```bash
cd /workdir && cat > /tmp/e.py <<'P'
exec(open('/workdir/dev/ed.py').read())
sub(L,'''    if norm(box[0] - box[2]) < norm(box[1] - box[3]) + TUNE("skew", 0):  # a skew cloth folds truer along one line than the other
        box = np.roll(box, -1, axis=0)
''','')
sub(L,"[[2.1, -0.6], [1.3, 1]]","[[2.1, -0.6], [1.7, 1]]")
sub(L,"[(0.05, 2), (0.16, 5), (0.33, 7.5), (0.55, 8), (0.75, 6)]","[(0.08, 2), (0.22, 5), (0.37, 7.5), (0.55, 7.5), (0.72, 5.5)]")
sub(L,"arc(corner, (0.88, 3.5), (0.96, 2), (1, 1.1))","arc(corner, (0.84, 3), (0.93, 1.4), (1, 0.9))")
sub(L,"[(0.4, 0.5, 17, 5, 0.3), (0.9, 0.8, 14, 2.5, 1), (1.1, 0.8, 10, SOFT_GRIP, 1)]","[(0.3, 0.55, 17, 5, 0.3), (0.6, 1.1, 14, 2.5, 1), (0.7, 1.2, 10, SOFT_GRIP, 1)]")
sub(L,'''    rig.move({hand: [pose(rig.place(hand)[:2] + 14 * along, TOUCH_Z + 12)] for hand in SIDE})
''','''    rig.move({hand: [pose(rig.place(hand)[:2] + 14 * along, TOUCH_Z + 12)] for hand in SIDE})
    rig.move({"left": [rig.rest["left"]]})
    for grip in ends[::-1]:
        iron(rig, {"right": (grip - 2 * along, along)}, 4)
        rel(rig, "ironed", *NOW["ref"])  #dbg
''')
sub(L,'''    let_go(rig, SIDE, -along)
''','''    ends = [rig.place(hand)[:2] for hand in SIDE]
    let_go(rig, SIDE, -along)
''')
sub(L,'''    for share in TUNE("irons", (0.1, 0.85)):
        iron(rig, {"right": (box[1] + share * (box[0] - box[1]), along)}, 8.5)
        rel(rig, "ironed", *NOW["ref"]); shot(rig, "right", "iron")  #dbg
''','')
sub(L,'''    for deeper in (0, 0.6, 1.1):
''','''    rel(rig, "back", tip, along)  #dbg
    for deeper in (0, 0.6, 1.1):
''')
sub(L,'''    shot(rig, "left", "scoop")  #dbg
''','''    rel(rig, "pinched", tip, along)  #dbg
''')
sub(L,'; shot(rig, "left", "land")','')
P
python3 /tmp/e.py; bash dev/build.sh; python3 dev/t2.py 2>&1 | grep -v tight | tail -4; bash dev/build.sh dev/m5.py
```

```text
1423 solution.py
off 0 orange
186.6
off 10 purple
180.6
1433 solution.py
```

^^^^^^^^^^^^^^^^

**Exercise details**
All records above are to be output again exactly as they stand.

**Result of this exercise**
```bash
cd /workdir && cat > /tmp/e.py <<'P'
exec(open('/workdir/dev/ed.py').read())
sub(L,'''    if norm(box[0] - box[2]) < norm(box[1] - box[3]) + TUNE("skew", 0):  # a skew cloth folds truer along one line than the other
        box = np.roll(box, -1, axis=0)
''','')
sub(L,"[[2.1, -0.6], [1.3, 1]]","[[2.1, -0.6], [1.7, 1]]")
sub(L,"[(0.05, 2), (0.16, 5), (0.33, 7.5), (0.55, 8), (0.75, 6)]","[(0.08, 2), (0.22, 5), (0.37, 7.5), (0.55, 7.5), (0.72, 5.5)]")
sub(L,"arc(corner, (0.88, 3.5), (0.96, 2), (1, 1.1))","arc(corner, (0.84, 3), (0.93, 1.4), (1, 0.9))")
sub(L,"[(0.4, 0.5, 17, 5, 0.3), (0.9, 0.8, 14, 2.5, 1), (1.1, 0.8, 10, SOFT_GRIP, 1)]","[(0.3, 0.55, 17, 5, 0.3), (0.6, 1.1, 14, 2.5, 1), (0.7, 1.2, 10, SOFT_GRIP, 1)]")
sub(L,'''    rig.move({hand: [pose(rig.place(hand)[:2] + 14 * along, TOUCH_Z + 12)] for hand in SIDE})
''','''    rig.move({hand: [pose(rig.place(hand)[:2] + 14 * along, TOUCH_Z + 12)] for hand in SIDE})
    rig.move({"left": [rig.rest["left"]]})
    for grip in ends[::-1]:
        iron(rig, {"right": (grip - 2 * along, along)}, 4)
        rel(rig, "ironed", *NOW["ref"])  #dbg
''')
sub(L,'''    let_go(rig, SIDE, -along)
''','''    ends = [rig.place(hand)[:2] for hand in SIDE]
    let_go(rig, SIDE, -along)
''')
sub(L,'''    for share in TUNE("irons", (0.1, 0.85)):
        iron(rig, {"right": (box[1] + share * (box[0] - box[1]), along)}, 8.5)
        rel(rig, "ironed", *NOW["ref"]); shot(rig, "right", "iron")  #dbg
''','')
sub(L,'''    for deeper in (0, 0.6, 1.1):
''','''    rel(rig, "back", tip, along)  #dbg
    for deeper in (0, 0.6, 1.1):
''')
sub(L,'''    shot(rig, "left", "scoop")  #dbg
''','''    rel(rig, "pinched", tip, along)  #dbg
''')
sub(L,'; shot(rig, "left", "land")','')
P
python3 /tmp/e.py; bash dev/build.sh; python3 dev/t2.py 2>&1 | grep -v tight | tail -4; bash dev/build.sh dev/m5.py
```

```text
1423 solution.py
off 0 orange
186.6
off 10 purple
180.6
1433 solution.py
```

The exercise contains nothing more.